RESTON, Va. & CHANTILLY, Va.--(BUSINESS WIRE)--WashingtonFirst Bankshares, Inc. (OTCBB: WFBI) and Alliance Bankshares Corporation (NASDAQ: ABVA) jointly announce the consummation of the merger of Alliance into WashingtonFirst, with WashingtonFirst as the surviving company.
“We are excited to welcome the Alliance customers and stockholders into the WashingtonFirst family,” said Shaza Andersen, Chief Executive Officer of WashingtonFirst. “This merger is an important strategic step toward our goal of expanding our presence in the Washington metropolitan area. With fifteen branches and over $1 billion in assets, we look forward to an exciting future as we enhance the banking experience for our clients and shareholders.”
Donald W. Fisher, Ph.D, Chairman of the Board of Directors of Alliance, stated, “Merging with WashingtonFirst Bankshares is a very positive outcome for all Alliance stakeholders – employees, customers and shareholders. Joining together the resources of our respective organizations results in a community banking organization which is very well positioned for growth and success in the future.” Dr. Fisher is one of three Alliance directors who will be joining the Board of WashingtonFirst.
On Monday, December 24, 2012, the shares of common stock of WashingtonFirst Bankshares, Inc. will become listed for trading on The NASDAQ Stock Market under the symbol “WFBI.”
As previously announced, in the merger, shareholders of Alliance will receive, at their election, either 0.4435 shares of WashingtonFirst common stock or cash in the amount of $5.30 for each share of Alliance common stock owned, provided that cash elections are limited to 20% of all of the shares of Alliance common stock outstanding. Because the holders of Alliance common stock collectively elected to receive cash for more than 20% of the Alliance common stock outstanding, the cash elections will be subject to proration in accordance with the terms of the Agreement and Plan of Reorganization, dated as of May 3, 2012, by and between WashingtonFirst, Alliance and Alliance Bank Corporation, as amended. No downward adjustment in the merger consideration was required under the terms of the reorganization agreement.

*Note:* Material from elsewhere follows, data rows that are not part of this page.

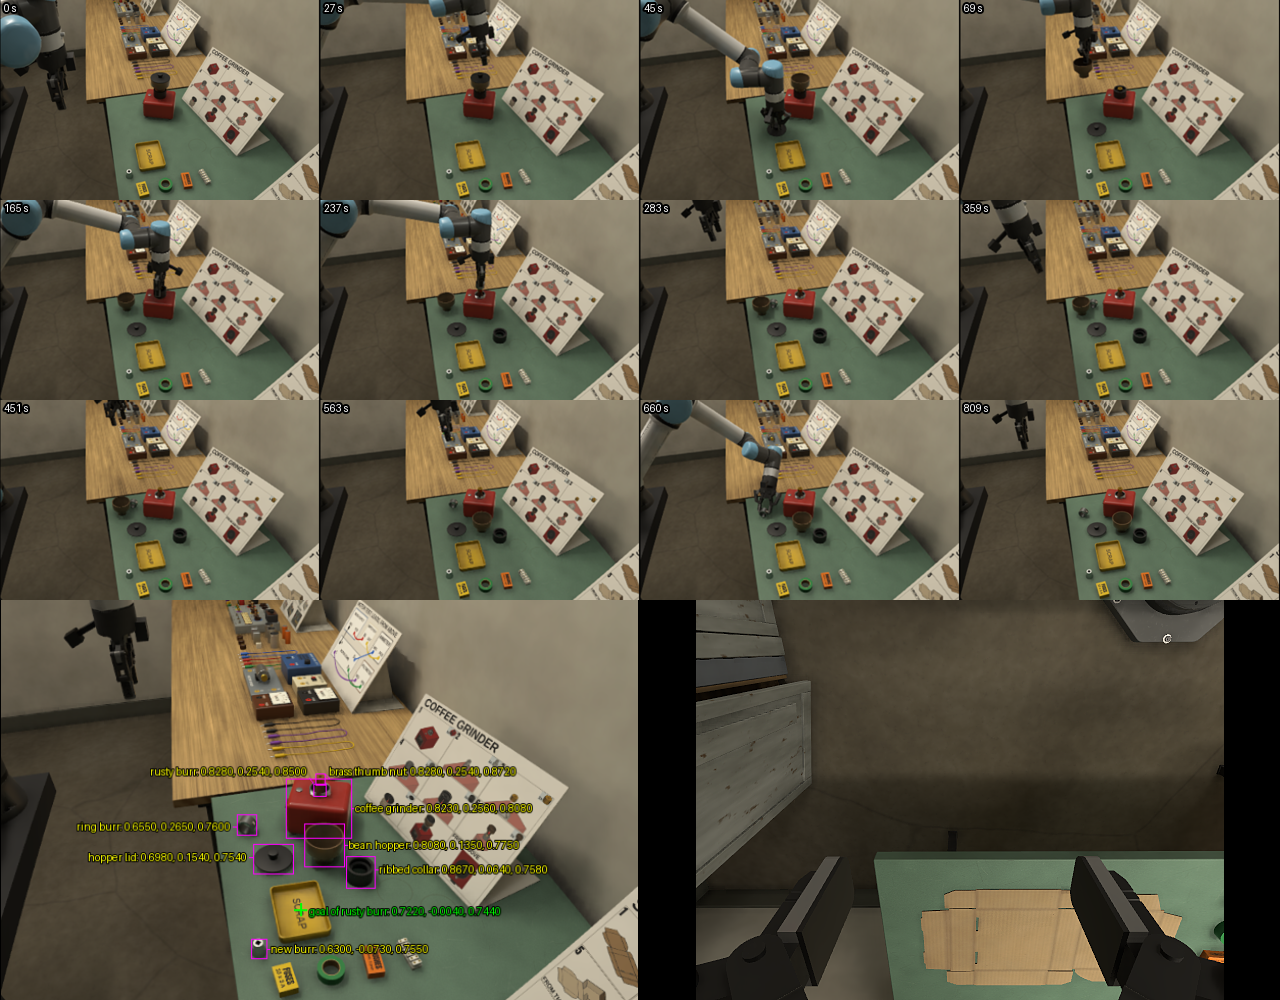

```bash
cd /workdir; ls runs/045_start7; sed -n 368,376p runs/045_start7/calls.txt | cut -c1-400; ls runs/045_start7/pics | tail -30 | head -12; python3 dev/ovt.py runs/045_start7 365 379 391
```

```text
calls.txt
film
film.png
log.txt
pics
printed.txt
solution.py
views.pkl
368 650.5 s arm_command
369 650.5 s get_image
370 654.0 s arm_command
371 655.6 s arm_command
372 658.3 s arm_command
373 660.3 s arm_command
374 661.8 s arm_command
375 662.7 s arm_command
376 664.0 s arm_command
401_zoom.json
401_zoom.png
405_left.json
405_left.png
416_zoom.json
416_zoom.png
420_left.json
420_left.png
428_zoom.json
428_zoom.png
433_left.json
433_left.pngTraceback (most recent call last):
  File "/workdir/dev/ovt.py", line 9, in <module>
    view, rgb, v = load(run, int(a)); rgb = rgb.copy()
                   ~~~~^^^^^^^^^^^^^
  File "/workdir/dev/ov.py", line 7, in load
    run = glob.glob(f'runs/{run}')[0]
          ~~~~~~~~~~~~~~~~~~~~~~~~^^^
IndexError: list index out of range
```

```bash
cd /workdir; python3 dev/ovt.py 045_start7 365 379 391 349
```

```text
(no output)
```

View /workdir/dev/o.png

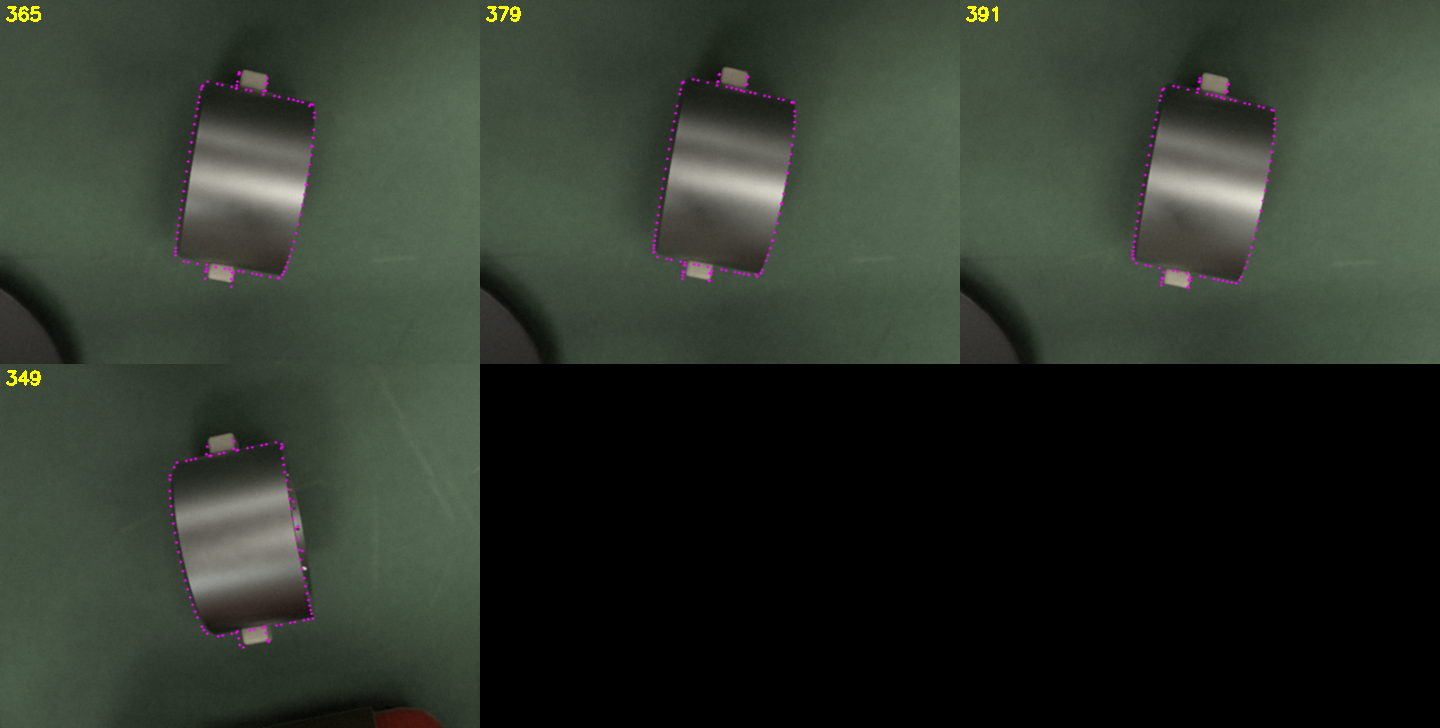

Broadridge Corporate Issuer Solutions, Inc., the exchange agent for the merger, will be sending out a letter of transmittal and instructions to Alliance shareholders who hold certificates in the next several days providing specific actions shareholders of record will need to take to surrender their shares for payment. Alliance’s shareholders of record should wait until they receive the letter of transmittal before surrendering their share certificates. Shares of Alliance common stock represented by book-entry form will be automatically cancelled and converted into the right to receive the merger consideration without any further action of such shareholders.
In connection with the merger, WashingtonFirst raised approximately $27.1 million in new equity capital from individuals and institutional investors. Those investors agreed to purchase fixed dollar amounts of WashingtonFirst capital stock based on a pro forma preliminary tangible book value of $11.40 per share immediately prior to the consummation of the merger, as calculated in the investment agreements. The final number of shares to be issued to the investors is subject to post-closing adjustment of the tangible book value calculation.
About WashingtonFirst Bankshares:
WashingtonFirst Bankshares, Inc. is headquartered in Reston, Virginia and is the holding company for WashingtonFirst Bank, which commenced operations in 2004. WashingtonFirst Bank, which focuses on providing quality, tailored services to its customers, conducts a full service commercial banking operation through ten offices, with four located in Northern Virginia, three in Maryland and three in the District of Columbia. The merger with Alliance adds five new offices located in Northern Virginia. For more information about WFBI, please visit: www.wfbi.com.
Cautionary Statements About Forward-Looking Information
This press release contains forward-looking statements within the meaning of the Private Securities Litigation Reform Act of 1995, including statements of the goals, intentions, and expectations of WashingtonFirst and Alliance as to future trends, plans, events, results of operations and general economic conditions. These forward-looking statements include, but are not limited to, statements about the process for receipt of the merger consideration. In some cases, forward-looking statements can be identified by use of words such as “may,” “will,” “anticipates,” “believes,” “expects,” “plans,” “estimates,” “potential,” “continue,” “should,” and similar words or phrases. Readers are cautioned against placing undue reliance on these statements. WashingtonFirst and Alliance assume no obligation to revise, update, or clarify forward-looking statements to reflect events or conditions after the date of this release.